Self-Shielding Analysis of the Zap-X System. Cureus Weidlich, G. A., Schneider, M. B., Adler, J. R. 2017; 9 (12): e1917

Abstract

The Zap-X is a self-contained and first-of-its-kind self-shielded therapeutic radiation device dedicated to brain as well as head and neck stereotactic radiosurgery (SRS). By utilizing an S-band linear accelerator (linac) with a 2.7 megavolt (MV) accelerating potential and incorporating radiation-shielded mechanical structures, the Zap-X does not typically require a radiation bunker, thereby saving SRS facilities considerable cost. At the same time, the self-shielded features of the Zap-X are designed for more consistency of radiation protection, reducing the risk to radiation workers and others potentially exposed from a poorly designed or constructed radiotherapy vault. The hypothesis of the present study is that a radiosurgical system can be self-shielded such that it produces radiation exposure levels deemed safe to the public while operating under a full clinical workload.
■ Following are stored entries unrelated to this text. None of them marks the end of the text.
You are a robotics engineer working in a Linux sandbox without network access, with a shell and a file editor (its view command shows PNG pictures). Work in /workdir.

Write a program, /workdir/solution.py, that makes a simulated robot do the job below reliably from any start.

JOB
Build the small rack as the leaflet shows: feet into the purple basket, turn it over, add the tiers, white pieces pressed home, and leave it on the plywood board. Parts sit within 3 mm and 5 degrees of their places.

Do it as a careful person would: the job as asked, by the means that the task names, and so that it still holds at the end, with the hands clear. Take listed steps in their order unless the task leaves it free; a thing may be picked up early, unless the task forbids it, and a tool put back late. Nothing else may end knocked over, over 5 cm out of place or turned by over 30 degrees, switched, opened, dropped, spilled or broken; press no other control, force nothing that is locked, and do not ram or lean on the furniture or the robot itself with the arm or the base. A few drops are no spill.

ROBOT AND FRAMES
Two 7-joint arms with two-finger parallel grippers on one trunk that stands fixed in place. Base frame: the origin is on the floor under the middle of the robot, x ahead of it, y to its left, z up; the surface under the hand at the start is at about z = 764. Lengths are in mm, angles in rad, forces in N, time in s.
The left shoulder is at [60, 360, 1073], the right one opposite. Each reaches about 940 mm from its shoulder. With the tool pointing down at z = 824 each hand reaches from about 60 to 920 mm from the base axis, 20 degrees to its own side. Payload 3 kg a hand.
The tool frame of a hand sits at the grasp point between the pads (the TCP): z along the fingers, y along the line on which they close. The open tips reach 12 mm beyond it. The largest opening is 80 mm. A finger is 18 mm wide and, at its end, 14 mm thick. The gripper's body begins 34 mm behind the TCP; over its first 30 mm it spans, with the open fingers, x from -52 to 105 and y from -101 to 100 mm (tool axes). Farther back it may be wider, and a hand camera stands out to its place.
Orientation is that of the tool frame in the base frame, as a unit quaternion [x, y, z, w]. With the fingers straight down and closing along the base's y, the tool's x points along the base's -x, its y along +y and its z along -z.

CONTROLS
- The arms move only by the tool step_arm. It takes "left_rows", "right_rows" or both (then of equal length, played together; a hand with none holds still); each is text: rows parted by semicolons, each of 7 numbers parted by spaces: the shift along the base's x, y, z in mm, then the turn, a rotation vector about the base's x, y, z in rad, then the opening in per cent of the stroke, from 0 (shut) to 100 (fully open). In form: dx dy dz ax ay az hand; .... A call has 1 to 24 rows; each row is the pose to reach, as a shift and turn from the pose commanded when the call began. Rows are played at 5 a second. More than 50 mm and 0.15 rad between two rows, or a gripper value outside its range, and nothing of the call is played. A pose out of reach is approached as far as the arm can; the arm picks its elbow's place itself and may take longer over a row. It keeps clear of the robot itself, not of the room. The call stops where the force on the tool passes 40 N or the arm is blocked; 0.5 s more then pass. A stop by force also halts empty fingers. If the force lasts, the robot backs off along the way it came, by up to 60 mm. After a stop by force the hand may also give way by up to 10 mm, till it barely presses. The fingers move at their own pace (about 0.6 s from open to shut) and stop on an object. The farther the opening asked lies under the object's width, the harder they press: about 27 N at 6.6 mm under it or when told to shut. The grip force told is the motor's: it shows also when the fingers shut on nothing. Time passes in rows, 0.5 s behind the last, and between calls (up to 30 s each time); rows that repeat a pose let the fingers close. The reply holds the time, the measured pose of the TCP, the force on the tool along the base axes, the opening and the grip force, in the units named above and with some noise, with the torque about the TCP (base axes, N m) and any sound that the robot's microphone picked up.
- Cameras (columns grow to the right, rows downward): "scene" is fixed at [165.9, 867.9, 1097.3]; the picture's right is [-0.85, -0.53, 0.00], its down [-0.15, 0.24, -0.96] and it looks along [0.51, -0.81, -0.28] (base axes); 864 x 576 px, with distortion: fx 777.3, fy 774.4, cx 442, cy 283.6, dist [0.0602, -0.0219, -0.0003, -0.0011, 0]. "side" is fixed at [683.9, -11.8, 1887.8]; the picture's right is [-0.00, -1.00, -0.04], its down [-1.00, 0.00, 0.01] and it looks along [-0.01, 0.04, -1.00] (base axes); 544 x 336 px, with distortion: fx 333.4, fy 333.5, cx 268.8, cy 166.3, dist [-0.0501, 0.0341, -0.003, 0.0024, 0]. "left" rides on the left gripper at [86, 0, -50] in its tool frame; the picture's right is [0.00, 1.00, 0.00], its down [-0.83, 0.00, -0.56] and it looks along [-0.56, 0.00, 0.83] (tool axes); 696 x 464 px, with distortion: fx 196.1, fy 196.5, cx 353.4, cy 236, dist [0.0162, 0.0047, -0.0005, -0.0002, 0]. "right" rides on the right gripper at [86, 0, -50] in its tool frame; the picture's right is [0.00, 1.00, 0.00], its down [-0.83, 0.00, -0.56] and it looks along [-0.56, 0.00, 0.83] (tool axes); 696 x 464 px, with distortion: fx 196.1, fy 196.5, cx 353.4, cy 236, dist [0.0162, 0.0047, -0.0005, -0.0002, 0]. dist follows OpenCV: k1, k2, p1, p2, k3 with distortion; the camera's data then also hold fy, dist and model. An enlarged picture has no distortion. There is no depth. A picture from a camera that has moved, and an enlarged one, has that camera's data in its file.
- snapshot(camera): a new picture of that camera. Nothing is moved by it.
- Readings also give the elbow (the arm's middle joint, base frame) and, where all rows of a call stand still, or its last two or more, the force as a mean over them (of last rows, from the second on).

This study summarizes the Zap-X system shielding and found that the overall system radiation leakage values are reduced by a factor of 50 compared to the occupational radiation limit stipulated by the Nuclear Regulatory Commission (NRC) or agreement states. The goal of self-shielding is achieved under all but the most exceptional conditions for which additional room shielding or a larger restricted area in the vicinity of the Zap-X system would be required.